Only, her memory told her that indeed, she’d set eyes on it before, eons ago. Yes, it was strange, otherworldly even, and its low hum had an air of vague familiarity, but it was not nearly as menacing as it once appeared to be.

Rather, the portal now filled her with a feeling that in her millennia of power and immortality and countless cravings and aversions Raine had all but forgotten about.

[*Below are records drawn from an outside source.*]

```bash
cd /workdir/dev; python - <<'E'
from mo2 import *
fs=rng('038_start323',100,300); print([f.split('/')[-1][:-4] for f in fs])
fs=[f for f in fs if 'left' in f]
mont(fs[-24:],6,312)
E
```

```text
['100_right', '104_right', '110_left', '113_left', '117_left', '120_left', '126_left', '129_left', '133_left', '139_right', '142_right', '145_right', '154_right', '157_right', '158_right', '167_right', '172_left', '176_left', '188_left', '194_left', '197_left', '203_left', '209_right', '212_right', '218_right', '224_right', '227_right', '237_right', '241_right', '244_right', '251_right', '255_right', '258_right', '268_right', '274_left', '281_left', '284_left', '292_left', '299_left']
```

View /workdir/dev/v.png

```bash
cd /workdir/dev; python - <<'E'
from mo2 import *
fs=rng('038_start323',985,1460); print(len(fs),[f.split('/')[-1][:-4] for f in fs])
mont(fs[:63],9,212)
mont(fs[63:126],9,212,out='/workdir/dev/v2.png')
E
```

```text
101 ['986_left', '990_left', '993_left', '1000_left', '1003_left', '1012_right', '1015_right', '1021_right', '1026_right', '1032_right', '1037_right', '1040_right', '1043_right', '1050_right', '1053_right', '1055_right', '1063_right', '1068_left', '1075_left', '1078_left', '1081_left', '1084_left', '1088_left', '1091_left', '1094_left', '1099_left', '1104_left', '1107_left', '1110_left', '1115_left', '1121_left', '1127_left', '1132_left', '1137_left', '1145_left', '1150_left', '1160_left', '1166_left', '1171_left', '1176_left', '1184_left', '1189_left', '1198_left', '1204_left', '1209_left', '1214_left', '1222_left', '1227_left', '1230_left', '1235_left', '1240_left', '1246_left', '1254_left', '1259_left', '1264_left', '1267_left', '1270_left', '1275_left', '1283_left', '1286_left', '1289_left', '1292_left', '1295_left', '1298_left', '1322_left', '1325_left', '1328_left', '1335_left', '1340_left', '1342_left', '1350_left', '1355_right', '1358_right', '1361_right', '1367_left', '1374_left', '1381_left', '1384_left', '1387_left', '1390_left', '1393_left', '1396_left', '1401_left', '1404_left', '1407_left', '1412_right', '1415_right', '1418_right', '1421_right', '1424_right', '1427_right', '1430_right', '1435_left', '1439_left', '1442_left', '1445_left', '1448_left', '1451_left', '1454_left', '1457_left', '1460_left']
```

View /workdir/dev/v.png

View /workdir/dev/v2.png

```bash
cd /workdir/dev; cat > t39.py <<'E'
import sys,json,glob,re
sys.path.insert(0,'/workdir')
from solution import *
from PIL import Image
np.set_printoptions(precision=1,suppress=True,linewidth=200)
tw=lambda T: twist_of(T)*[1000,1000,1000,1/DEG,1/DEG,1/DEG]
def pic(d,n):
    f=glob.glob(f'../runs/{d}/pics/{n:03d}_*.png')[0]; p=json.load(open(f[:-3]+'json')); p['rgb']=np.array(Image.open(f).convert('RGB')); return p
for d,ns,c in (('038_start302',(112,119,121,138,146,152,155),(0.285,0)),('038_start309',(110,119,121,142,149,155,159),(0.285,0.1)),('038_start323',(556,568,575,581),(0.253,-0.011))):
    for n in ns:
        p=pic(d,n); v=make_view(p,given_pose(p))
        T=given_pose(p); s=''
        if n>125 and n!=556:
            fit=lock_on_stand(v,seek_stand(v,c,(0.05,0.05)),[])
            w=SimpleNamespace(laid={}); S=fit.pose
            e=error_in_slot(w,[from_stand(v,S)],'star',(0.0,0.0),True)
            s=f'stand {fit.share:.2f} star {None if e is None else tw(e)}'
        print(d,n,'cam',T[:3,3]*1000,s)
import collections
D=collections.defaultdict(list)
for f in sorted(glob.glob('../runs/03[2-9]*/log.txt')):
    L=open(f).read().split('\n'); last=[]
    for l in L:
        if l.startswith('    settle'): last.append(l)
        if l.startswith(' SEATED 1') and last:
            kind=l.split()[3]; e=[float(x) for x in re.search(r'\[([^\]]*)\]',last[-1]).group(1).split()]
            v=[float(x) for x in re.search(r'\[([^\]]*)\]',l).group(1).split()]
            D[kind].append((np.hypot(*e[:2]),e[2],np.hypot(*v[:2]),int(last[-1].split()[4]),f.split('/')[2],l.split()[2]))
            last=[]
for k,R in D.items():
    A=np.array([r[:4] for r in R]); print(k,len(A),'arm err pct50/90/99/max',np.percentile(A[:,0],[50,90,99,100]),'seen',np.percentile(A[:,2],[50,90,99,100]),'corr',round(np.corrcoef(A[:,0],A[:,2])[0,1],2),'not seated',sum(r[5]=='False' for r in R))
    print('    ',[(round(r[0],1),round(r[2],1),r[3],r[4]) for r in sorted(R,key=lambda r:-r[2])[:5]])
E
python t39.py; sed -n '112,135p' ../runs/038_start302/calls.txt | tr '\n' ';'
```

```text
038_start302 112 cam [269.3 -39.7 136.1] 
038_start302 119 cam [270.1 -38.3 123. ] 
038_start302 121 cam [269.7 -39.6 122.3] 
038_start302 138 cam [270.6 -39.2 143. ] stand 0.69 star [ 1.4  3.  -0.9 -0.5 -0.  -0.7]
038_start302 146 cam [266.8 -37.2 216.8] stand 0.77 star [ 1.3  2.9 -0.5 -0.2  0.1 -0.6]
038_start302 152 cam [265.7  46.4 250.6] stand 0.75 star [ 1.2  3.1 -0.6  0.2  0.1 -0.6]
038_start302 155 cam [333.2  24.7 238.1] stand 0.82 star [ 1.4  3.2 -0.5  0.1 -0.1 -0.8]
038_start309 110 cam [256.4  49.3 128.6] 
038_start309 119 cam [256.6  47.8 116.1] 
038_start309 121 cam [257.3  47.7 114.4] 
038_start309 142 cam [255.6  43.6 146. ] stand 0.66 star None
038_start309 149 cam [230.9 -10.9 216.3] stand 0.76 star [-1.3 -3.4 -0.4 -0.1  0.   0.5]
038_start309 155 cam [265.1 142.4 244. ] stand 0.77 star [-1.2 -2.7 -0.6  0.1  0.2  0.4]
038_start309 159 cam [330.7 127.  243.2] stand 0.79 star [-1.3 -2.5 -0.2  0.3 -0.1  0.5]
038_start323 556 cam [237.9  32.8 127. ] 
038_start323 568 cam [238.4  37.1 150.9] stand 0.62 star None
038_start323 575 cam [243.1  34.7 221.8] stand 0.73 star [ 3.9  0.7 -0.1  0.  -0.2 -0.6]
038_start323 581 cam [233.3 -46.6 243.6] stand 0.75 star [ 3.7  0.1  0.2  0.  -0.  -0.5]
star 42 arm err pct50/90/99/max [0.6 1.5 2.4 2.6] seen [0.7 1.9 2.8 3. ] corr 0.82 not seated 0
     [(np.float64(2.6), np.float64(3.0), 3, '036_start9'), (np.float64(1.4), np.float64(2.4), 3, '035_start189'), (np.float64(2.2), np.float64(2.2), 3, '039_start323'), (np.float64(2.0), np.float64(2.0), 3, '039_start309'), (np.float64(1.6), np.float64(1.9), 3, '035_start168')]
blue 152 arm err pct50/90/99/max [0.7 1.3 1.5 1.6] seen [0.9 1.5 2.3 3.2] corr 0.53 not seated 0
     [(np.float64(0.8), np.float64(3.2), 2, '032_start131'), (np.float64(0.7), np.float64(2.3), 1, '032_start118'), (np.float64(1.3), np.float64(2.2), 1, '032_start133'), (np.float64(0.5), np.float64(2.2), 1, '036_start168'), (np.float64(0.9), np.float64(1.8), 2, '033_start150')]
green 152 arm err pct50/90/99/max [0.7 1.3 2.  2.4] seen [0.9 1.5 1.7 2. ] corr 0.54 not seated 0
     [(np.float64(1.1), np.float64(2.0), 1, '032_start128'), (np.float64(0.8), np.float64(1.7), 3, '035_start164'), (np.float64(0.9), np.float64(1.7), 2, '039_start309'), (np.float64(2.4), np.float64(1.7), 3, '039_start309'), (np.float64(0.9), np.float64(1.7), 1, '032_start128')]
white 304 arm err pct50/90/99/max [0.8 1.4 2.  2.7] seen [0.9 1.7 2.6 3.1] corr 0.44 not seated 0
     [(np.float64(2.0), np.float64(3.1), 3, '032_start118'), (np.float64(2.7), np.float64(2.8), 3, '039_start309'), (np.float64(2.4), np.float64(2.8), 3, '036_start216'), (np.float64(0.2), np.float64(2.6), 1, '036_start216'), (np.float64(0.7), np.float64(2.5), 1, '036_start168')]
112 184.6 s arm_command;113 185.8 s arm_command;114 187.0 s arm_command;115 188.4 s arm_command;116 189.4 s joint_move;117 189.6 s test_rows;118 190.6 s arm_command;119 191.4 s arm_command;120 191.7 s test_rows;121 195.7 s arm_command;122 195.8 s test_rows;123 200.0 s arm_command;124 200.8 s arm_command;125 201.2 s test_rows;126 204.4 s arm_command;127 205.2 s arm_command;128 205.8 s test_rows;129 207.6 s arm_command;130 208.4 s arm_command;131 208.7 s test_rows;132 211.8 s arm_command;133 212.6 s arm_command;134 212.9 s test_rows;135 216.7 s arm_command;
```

Curiosity. Pure, raw curiosity.

Raine turned to the man and kissed him. Knowing that she might never see him, nor partake in the wonder of this realm again, she took the doorknob.

She felt the odd sensation of her mind re-arranging itself.

For the first time she could ever recall, Raine knew the meaning of absolute peace. She also knew deep down, somehow, that she had just been asked back to the physical world to use her renewed consciousness to fight, to sacrifice herself if need be to resolve some Earthly conflict, some war she was fated to be a pawn in.

Except now she was more than a pawn. She calmly read the electrical signals guiding her back to what she now recognized as her brain.

Raine instinctively felt it: her every muscle, nerve, joint, and tendon, all completely in control, and yet it was merely a distant shell, like a game controller made of flesh and blood, if one tied to her consciousness. She was beyond the zone. She had found the zone, staked out her claim, and was living in it full-time.

There would be no going back.

This is my chess game, and I am a pawn who crossed the board
, she thought.
Now that I am to be a Queen of my own, I’ve finally realized the truth that all may see, the one that I’ve always known, but was trained to ignore: I’m sovereign. We are all sovereign.

But none exist in a vacuum. Our existences are all co-dependent. Our evolving consciousnesses are all tied to a cosmic whole.

And as long as slavery and persecution exists, I will fight it.

None are free of these bonds until all are.